O Ministério Público de São Paulo (MPSP) apresentou na quarta-feira (09/03/2016) à Justiça paulista denúncia contra o ex-presidente Luiz Inácio Lula da Silva pelos supostos crimes de ocultação de bens, falsidade ideológica e lavagem de dinheiro. A denúncia, que será analisada pela 4ª Vara Criminal de São Paulo, é relativa à investigação sobre o apartamento tríplex, de Guarujá (SP).
Caso a denúncia do promotor Cássio Conserino, responsável pelo caso, seja aceita pela Justiça do estado, Lula passará a ser réu na ação. Desde o início das investigações, o ex-presidente nega que seja proprietário do apartamento tríplex, alvo de investigação.
Em nota, o Instituto Lula informou que Lula e a mulher, Marisa Letícia, adquiriram, em 2005, uma cota-parte referente ao antigo condomínio Solaris, então sob responsabilidade da Bancoop [Cooperativa Habitacional dos Bancários de São Paulo]. A compra foi declarada ao Fisco.
O Ministério Público de São Paulo e a força-tarefa da Lava Jato suspeitam que houve tentativa de ocultar a identidade do dono do tríplex, o que pode caracterizar crime de lavagem de dinheiro.
Segundo as investigações, a construtora OAS, investigada na Lava Jato, gastou mais de R$ 700 mil em uma reforma no tríplex na época em que a família do ex-presidente tinha opção de compra do imóvel.

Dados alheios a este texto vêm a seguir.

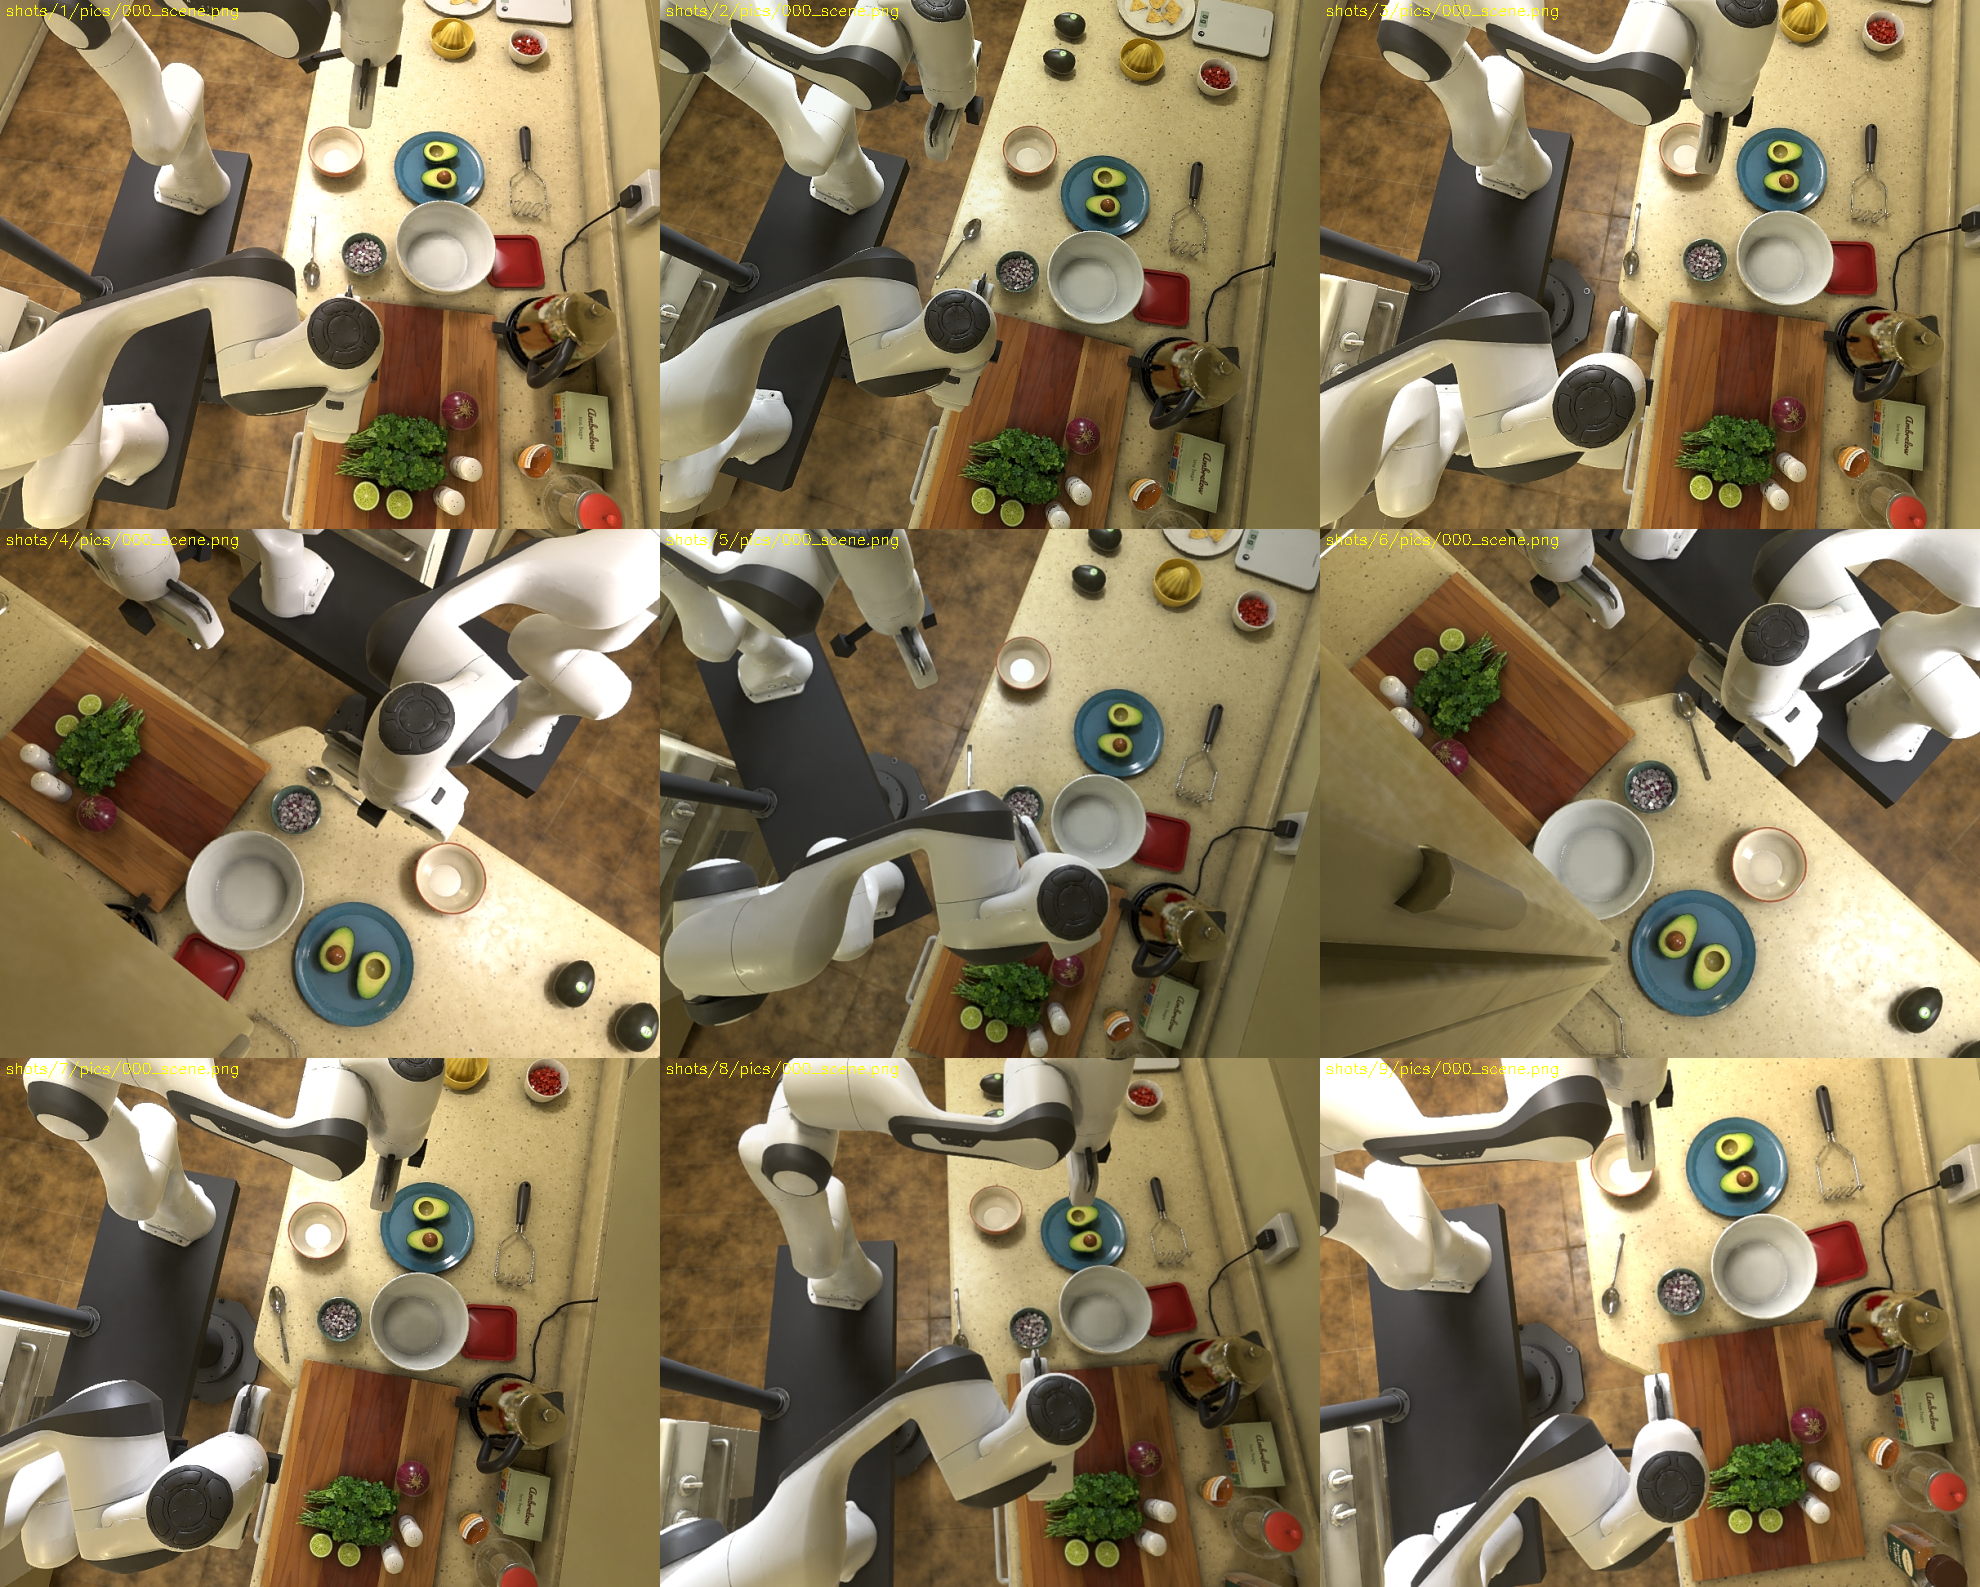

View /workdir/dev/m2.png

Confira nota do Instituto Lula sobre o tema
Promotor cumpre promessa à Veja
Não há nenhuma novidade na denúncia do Ministério Público de São Paulo, que já havia sido anunciada na revista Veja, em 22 de janeiro de 2016, pelo promotor Cássio Conserino. Cássio Conserino não é o promotor natural do caso e pré-julgou antes de ouvir o ex-presidente, mostrando que é parcial. O ex-presidente Lula não é proprietário nem de triplex no Guarujá nem de sítio em Atibaia, e não cometeu nenhuma ilegalidade. Ele apresentou sua defesa e documentos que provam isso ao promotor Cássio Conserino. Essa denúncia só reforça a necessidade do Supremo Tribunal Federal avaliar ação dos advogados do ex-presidente sobre a competência da investigação feita em duplicidade pelo Ministério Público Federal e pelo Ministério Público de São Paulo.